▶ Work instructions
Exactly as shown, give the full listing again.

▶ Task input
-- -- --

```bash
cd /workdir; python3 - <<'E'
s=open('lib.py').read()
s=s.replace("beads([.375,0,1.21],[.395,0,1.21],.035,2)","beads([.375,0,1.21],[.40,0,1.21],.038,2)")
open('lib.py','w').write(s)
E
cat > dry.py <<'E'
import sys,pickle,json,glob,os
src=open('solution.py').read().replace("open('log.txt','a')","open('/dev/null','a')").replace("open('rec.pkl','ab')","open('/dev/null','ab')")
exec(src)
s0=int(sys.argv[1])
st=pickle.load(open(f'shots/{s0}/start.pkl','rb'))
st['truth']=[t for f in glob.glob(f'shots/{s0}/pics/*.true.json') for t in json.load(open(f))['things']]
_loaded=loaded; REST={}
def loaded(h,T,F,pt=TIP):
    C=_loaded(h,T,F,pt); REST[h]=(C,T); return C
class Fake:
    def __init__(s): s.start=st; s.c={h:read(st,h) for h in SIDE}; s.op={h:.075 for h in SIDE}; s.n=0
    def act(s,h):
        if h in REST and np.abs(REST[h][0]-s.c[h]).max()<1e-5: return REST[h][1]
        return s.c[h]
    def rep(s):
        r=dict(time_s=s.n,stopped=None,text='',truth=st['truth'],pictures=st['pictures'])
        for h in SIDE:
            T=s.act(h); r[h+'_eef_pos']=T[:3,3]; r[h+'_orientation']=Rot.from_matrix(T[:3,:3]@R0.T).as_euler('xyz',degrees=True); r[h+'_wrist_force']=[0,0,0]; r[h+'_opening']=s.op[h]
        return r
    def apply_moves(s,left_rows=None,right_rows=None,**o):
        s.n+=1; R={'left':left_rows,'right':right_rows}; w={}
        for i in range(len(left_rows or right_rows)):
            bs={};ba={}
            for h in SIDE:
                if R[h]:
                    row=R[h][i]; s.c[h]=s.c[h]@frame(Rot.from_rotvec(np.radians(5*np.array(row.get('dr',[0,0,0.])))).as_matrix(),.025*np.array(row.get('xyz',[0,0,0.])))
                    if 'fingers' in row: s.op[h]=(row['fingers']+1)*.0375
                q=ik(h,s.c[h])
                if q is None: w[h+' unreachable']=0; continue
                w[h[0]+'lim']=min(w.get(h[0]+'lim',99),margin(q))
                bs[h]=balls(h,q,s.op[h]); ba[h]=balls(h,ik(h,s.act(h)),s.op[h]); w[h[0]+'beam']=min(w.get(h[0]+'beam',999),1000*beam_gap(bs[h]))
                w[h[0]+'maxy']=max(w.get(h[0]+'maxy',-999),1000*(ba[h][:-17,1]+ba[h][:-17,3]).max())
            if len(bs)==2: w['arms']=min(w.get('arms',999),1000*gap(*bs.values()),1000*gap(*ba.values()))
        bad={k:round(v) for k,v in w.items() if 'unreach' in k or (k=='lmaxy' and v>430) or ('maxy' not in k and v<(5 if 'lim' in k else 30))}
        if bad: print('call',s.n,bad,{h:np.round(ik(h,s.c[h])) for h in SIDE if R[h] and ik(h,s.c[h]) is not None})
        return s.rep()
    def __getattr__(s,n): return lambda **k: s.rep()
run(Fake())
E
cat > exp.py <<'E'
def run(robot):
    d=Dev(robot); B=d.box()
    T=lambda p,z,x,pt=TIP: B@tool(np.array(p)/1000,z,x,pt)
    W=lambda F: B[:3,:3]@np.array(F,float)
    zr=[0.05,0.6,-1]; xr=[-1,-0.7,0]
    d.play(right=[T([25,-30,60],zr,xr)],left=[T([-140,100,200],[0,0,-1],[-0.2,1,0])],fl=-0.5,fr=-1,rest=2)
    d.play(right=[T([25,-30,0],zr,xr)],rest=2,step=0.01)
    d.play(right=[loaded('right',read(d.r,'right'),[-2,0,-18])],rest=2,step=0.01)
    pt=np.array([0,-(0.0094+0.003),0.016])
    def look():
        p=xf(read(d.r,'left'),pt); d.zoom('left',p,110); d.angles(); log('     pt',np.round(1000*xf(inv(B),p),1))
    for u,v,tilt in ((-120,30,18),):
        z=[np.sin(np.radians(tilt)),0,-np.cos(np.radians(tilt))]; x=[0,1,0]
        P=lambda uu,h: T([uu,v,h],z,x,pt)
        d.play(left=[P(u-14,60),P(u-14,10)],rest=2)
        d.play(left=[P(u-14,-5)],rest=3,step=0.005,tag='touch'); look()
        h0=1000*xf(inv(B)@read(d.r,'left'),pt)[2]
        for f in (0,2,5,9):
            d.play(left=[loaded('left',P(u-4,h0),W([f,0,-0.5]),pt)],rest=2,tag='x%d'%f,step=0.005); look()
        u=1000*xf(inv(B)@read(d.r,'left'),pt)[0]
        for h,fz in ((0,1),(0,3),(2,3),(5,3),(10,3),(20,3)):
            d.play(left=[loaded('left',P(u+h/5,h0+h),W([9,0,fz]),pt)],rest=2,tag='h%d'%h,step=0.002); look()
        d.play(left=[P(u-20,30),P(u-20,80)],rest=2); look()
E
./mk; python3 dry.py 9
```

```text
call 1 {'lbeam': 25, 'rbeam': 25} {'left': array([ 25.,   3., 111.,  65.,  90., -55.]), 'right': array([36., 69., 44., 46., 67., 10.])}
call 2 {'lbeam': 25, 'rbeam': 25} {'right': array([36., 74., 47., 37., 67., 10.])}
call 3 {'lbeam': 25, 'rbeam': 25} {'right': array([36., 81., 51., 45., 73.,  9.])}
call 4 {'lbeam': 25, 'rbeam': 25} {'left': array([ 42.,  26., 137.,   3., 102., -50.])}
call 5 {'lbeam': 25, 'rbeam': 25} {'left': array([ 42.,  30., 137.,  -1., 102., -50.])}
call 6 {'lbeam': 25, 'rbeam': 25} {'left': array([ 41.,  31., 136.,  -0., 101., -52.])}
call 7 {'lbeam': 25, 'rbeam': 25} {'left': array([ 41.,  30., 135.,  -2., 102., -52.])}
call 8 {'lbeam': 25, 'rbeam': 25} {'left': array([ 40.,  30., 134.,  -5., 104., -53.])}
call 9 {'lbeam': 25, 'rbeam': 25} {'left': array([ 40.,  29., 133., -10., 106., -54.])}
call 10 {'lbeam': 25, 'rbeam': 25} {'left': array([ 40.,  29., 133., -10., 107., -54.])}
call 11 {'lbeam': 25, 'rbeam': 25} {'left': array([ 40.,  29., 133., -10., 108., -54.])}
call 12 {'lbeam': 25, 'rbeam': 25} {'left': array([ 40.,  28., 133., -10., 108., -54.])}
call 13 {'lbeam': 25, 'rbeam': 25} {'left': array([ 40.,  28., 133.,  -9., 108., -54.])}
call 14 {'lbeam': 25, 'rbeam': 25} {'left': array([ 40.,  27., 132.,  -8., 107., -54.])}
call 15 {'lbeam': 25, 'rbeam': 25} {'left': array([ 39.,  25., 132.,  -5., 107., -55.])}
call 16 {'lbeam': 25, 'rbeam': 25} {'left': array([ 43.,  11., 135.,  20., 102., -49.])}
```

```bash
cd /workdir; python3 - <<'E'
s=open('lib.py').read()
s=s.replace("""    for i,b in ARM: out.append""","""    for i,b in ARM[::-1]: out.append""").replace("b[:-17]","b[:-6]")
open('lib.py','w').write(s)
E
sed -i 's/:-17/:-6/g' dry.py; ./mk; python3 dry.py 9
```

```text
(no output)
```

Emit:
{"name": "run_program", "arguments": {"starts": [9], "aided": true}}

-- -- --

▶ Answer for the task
```bash
cd /workdir; python3 - <<'E'
s=open('lib.py').read()
s=s.replace("beads([.375,0,1.21],[.395,0,1.21],.035,2)","beads([.375,0,1.21],[.40,0,1.21],.038,2)")
open('lib.py','w').write(s)
E
cat > dry.py <<'E'
import sys,pickle,json,glob,os
src=open('solution.py').read().replace("open('log.txt','a')","open('/dev/null','a')").replace("open('rec.pkl','ab')","open('/dev/null','ab')")
exec(src)
s0=int(sys.argv[1])
st=pickle.load(open(f'shots/{s0}/start.pkl','rb'))
st['truth']=[t for f in glob.glob(f'shots/{s0}/pics/*.true.json') for t in json.load(open(f))['things']]
_loaded=loaded; REST={}
def loaded(h,T,F,pt=TIP):
    C=_loaded(h,T,F,pt); REST[h]=(C,T); return C
class Fake:
    def __init__(s): s.start=st; s.c={h:read(st,h) for h in SIDE}; s.op={h:.075 for h in SIDE}; s.n=0
    def act(s,h):
        if h in REST and np.abs(REST[h][0]-s.c[h]).max()<1e-5: return REST[h][1]
        return s.c[h]
    def rep(s):
        r=dict(time_s=s.n,stopped=None,text='',truth=st['truth'],pictures=st['pictures'])
        for h in SIDE:
            T=s.act(h); r[h+'_eef_pos']=T[:3,3]; r[h+'_orientation']=Rot.from_matrix(T[:3,:3]@R0.T).as_euler('xyz',degrees=True); r[h+'_wrist_force']=[0,0,0]; r[h+'_opening']=s.op[h]
        return r
    def apply_moves(s,left_rows=None,right_rows=None,**o):
        s.n+=1; R={'left':left_rows,'right':right_rows}; w={}
        for i in range(len(left_rows or right_rows)):
            bs={};ba={}
            for h in SIDE:
                if R[h]:
                    row=R[h][i]; s.c[h]=s.c[h]@frame(Rot.from_rotvec(np.radians(5*np.array(row.get('dr',[0,0,0.])))).as_matrix(),.025*np.array(row.get('xyz',[0,0,0.])))
                    if 'fingers' in row: s.op[h]=(row['fingers']+1)*.0375
                q=ik(h,s.c[h])
                if q is None: w[h+' unreachable']=0; continue
                w[h[0]+'lim']=min(w.get(h[0]+'lim',99),margin(q))
                bs[h]=balls(h,q,s.op[h]); ba[h]=balls(h,ik(h,s.act(h)),s.op[h]); w[h[0]+'beam']=min(w.get(h[0]+'beam',999),1000*beam_gap(bs[h]))
                w[h[0]+'maxy']=max(w.get(h[0]+'maxy',-999),1000*(ba[h][:-17,1]+ba[h][:-17,3]).max())
            if len(bs)==2: w['arms']=min(w.get('arms',999),1000*gap(*bs.values()),1000*gap(*ba.values()))
        bad={k:round(v) for k,v in w.items() if 'unreach' in k or (k=='lmaxy' and v>430) or ('maxy' not in k and v<(5 if 'lim' in k else 30))}
        if bad: print('call',s.n,bad,{h:np.round(ik(h,s.c[h])) for h in SIDE if R[h] and ik(h,s.c[h]) is not None})
        return s.rep()
    def __getattr__(s,n): return lambda **k: s.rep()
run(Fake())
E
cat > exp.py <<'E'
def run(robot):
    d=Dev(robot); B=d.box()
    T=lambda p,z,x,pt=TIP: B@tool(np.array(p)/1000,z,x,pt)
    W=lambda F: B[:3,:3]@np.array(F,float)
    zr=[0.05,0.6,-1]; xr=[-1,-0.7,0]
    d.play(right=[T([25,-30,60],zr,xr)],left=[T([-140,100,200],[0,0,-1],[-0.2,1,0])],fl=-0.5,fr=-1,rest=2)
    d.play(right=[T([25,-30,0],zr,xr)],rest=2,step=0.01)
    d.play(right=[loaded('right',read(d.r,'right'),[-2,0,-18])],rest=2,step=0.01)
    pt=np.array([0,-(0.0094+0.003),0.016])
    def look():
        p=xf(read(d.r,'left'),pt); d.zoom('left',p,110); d.angles(); log('     pt',np.round(1000*xf(inv(B),p),1))
    for u,v,tilt in ((-120,30,18),):
        z=[np.sin(np.radians(tilt)),0,-np.cos(np.radians(tilt))]; x=[0,1,0]
        P=lambda uu,h: T([uu,v,h],z,x,pt)
        d.play(left=[P(u-14,60),P(u-14,10)],rest=2)
        d.play(left=[P(u-14,-5)],rest=3,step=0.005,tag='touch'); look()
        h0=1000*xf(inv(B)@read(d.r,'left'),pt)[2]
        for f in (0,2,5,9):
            d.play(left=[loaded('left',P(u-4,h0),W([f,0,-0.5]),pt)],rest=2,tag='x%d'%f,step=0.005); look()
        u=1000*xf(inv(B)@read(d.r,'left'),pt)[0]
        for h,fz in ((0,1),(0,3),(2,3),(5,3),(10,3),(20,3)):
            d.play(left=[loaded('left',P(u+h/5,h0+h),W([9,0,fz]),pt)],rest=2,tag='h%d'%h,step=0.002); look()
        d.play(left=[P(u-20,30),P(u-20,80)],rest=2); look()
E
./mk; python3 dry.py 9
```

```text
call 1 {'lbeam': 25, 'rbeam': 25} {'left': array([ 25.,   3., 111.,  65.,  90., -55.]), 'right': array([36., 69., 44., 46., 67., 10.])}
call 2 {'lbeam': 25, 'rbeam': 25} {'right': array([36., 74., 47., 37., 67., 10.])}
call 3 {'lbeam': 25, 'rbeam': 25} {'right': array([36., 81., 51., 45., 73.,  9.])}
call 4 {'lbeam': 25, 'rbeam': 25} {'left': array([ 42.,  26., 137.,   3., 102., -50.])}
call 5 {'lbeam': 25, 'rbeam': 25} {'left': array([ 42.,  30., 137.,  -1., 102., -50.])}
call 6 {'lbeam': 25, 'rbeam': 25} {'left': array([ 41.,  31., 136.,  -0., 101., -52.])}
call 7 {'lbeam': 25, 'rbeam': 25} {'left': array([ 41.,  30., 135.,  -2., 102., -52.])}
call 8 {'lbeam': 25, 'rbeam': 25} {'left': array([ 40.,  30., 134.,  -5., 104., -53.])}
call 9 {'lbeam': 25, 'rbeam': 25} {'left': array([ 40.,  29., 133., -10., 106., -54.])}
call 10 {'lbeam': 25, 'rbeam': 25} {'left': array([ 40.,  29., 133., -10., 107., -54.])}
call 11 {'lbeam': 25, 'rbeam': 25} {'left': array([ 40.,  29., 133., -10., 108., -54.])}
call 12 {'lbeam': 25, 'rbeam': 25} {'left': array([ 40.,  28., 133., -10., 108., -54.])}
call 13 {'lbeam': 25, 'rbeam': 25} {'left': array([ 40.,  28., 133.,  -9., 108., -54.])}
call 14 {'lbeam': 25, 'rbeam': 25} {'left': array([ 40.,  27., 132.,  -8., 107., -54.])}
call 15 {'lbeam': 25, 'rbeam': 25} {'left': array([ 39.,  25., 132.,  -5., 107., -55.])}
call 16 {'lbeam': 25, 'rbeam': 25} {'left': array([ 43.,  11., 135.,  20., 102., -49.])}
```

```bash
cd /workdir; python3 - <<'E'
s=open('lib.py').read()
s=s.replace("""    for i,b in ARM: out.append""","""    for i,b in ARM[::-1]: out.append""").replace("b[:-17]","b[:-6]")
open('lib.py','w').write(s)
E
sed -i 's/:-17/:-6/g' dry.py; ./mk; python3 dry.py 9
```

```text
(no output)
```

Emit:
{"name": "run_program", "arguments": {"starts": [9], "aided": true}}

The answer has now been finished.